In practice, this doesn't work out so well. Socialists very much want to get involved in citizen's lives. Hence all the "free" stuff, as well as this policy and that policy. The government quite often ignores the votes of the people, as those in charge start establishing a political aristocracy. And getting that heavily involved in the means of production? Here's a word for you: Greece. As the oft-mentioned quote from Margaret Thatcher goes "the problems with socialism is that eventually run out of other people's money".

There's also the problem with rising costs and inflation. The system disincentivizes people from working hard and earning, and drives those who are go getters away.

National Review's Jim Geraghty writes that America now has an openly Socialist party. But, is it really Socialism, or Progressivism? Sanders may be an openly Socialist guy, per his self-description. Yet, these people mostly seem to be Progressives, which Jonah Goldberg referred to as "nice fascists", the nice meaning "they're going to do things for your own good". It creates an authoritarian regime, one where the Central Government becomes involved in virtually every aspect of the citizen's lives. This never turns out well. It's a system in which the people are controlled by the leaders, and every form of government abuses or exceeds it's legitimate power, sooner or later. Fascism makes it that much quicker.

Crossed at Pirate's Cove. Follow me on Twitter @WilliamTeach.

2 comments:

Anonymous said...

Socialism is the morally corrupt belief that we each can (and must) live off of the income and wealth of others. Anyone who has read the Bible should know how this violates at least three of the Ten Commandments: lies, coveting and theft. But recall that socialists themselves love to scold the rest of us about "sustainability", yet as Margaret Thatcher once quipped, socialism only works until those running things run out of other people's money.

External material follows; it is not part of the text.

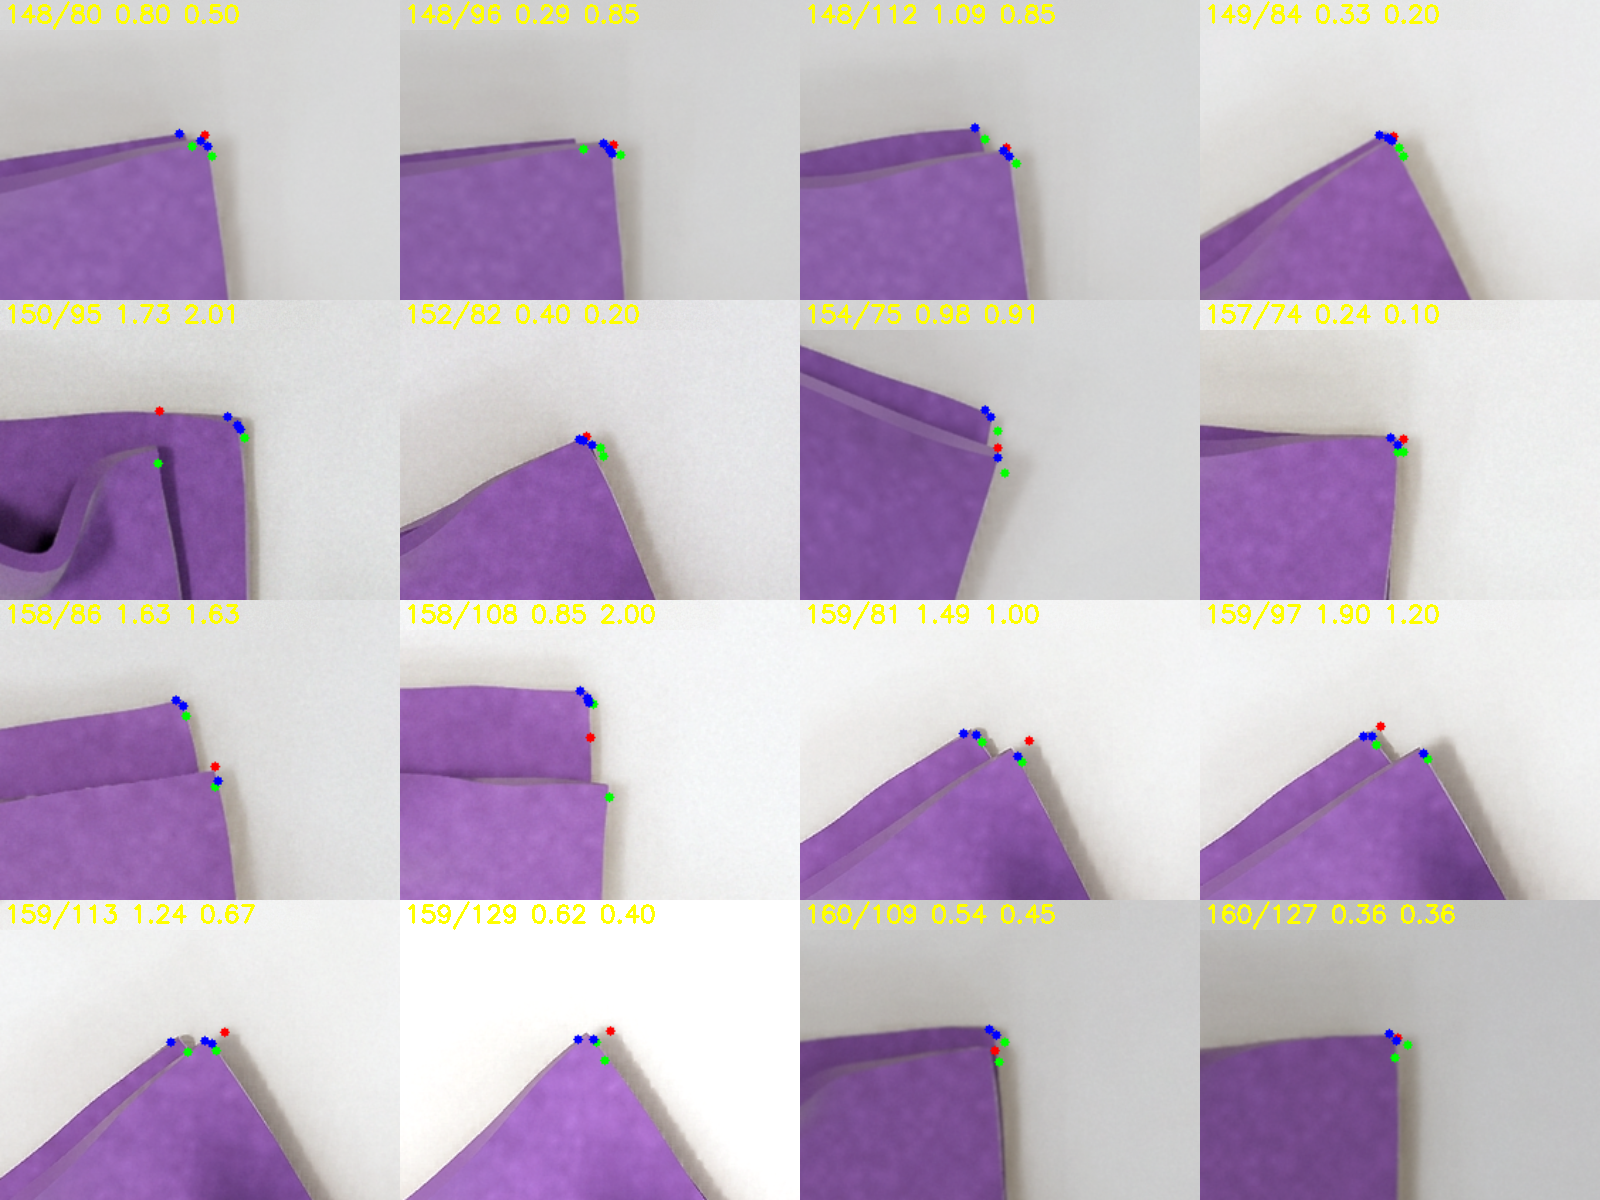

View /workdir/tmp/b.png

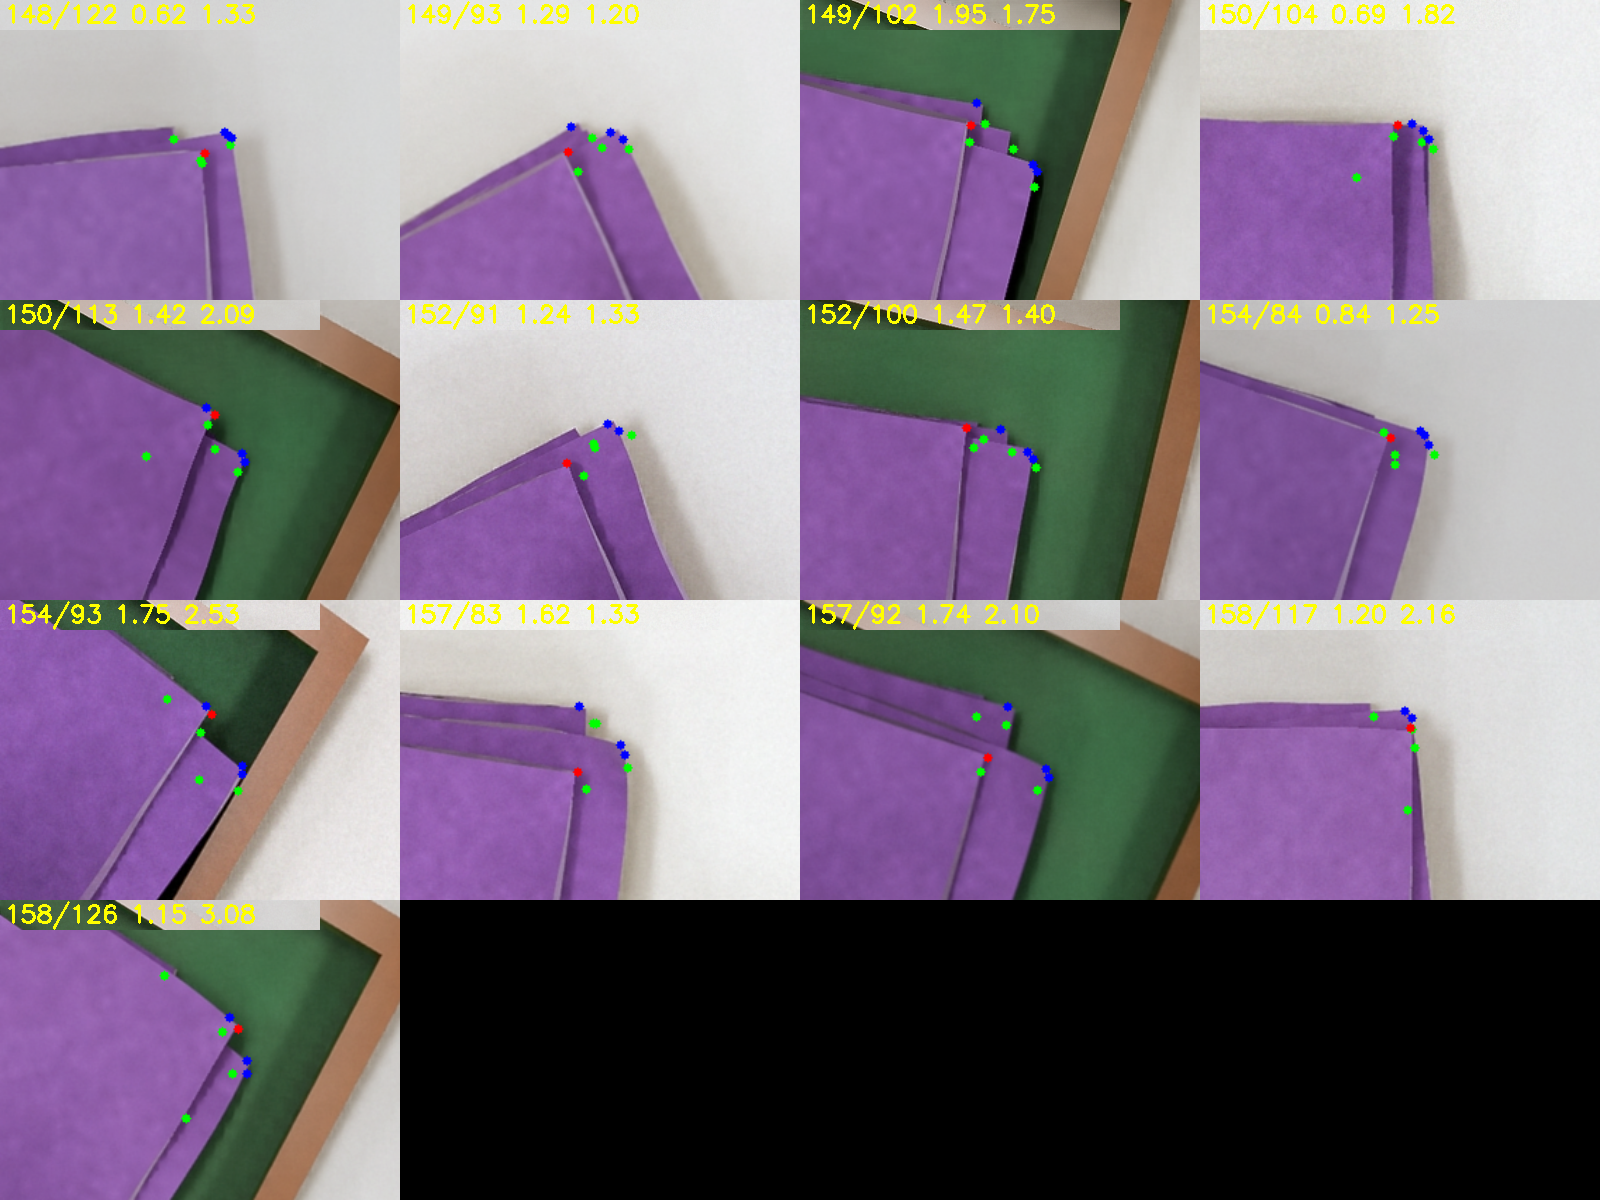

So, the dirty secret about socialism is that in the long run, it is not economically "sustainable", and is in fact built to fail. Sadly, socialists not only think they have the right to seize the income and asset of others, many of whom they have never met, they don't stop there. To read Keynes or Marx is to read the plans and proposals of someone who assumes the right to own, control and in the end, to even wholly consume the personhood of others. It is a sociopathology so vast in scope, that it is only restrained by how many humans it can place under its insatiable grasp.

Socialism is evil, plain and simple. Those who advocate socialism are advocates and supporters of evil. They are our our enemies and are a threat to our lives and our prosperity.

Socialists must always resort to coercion and compulsion to implement their Utopia. It was not for nothing that Mao said that power comes from the barrel of a gun. Socialism in its various forms has the blood of over 100 million people on its hands from the last century alone.

[The one who says] 'What's yours is mine and what's mine is mine' is wicked." -- Mishna

-- theBuckWheat enjoys being anonymous

Anonymous said...

Socialism can be made less scary if it is confined to those corrupt cesspools in Africa, the Middle East and Latin America that are bound and determined to remain in the 12th Century. NYC and SF can be socialist as a warning to sane people in the USA.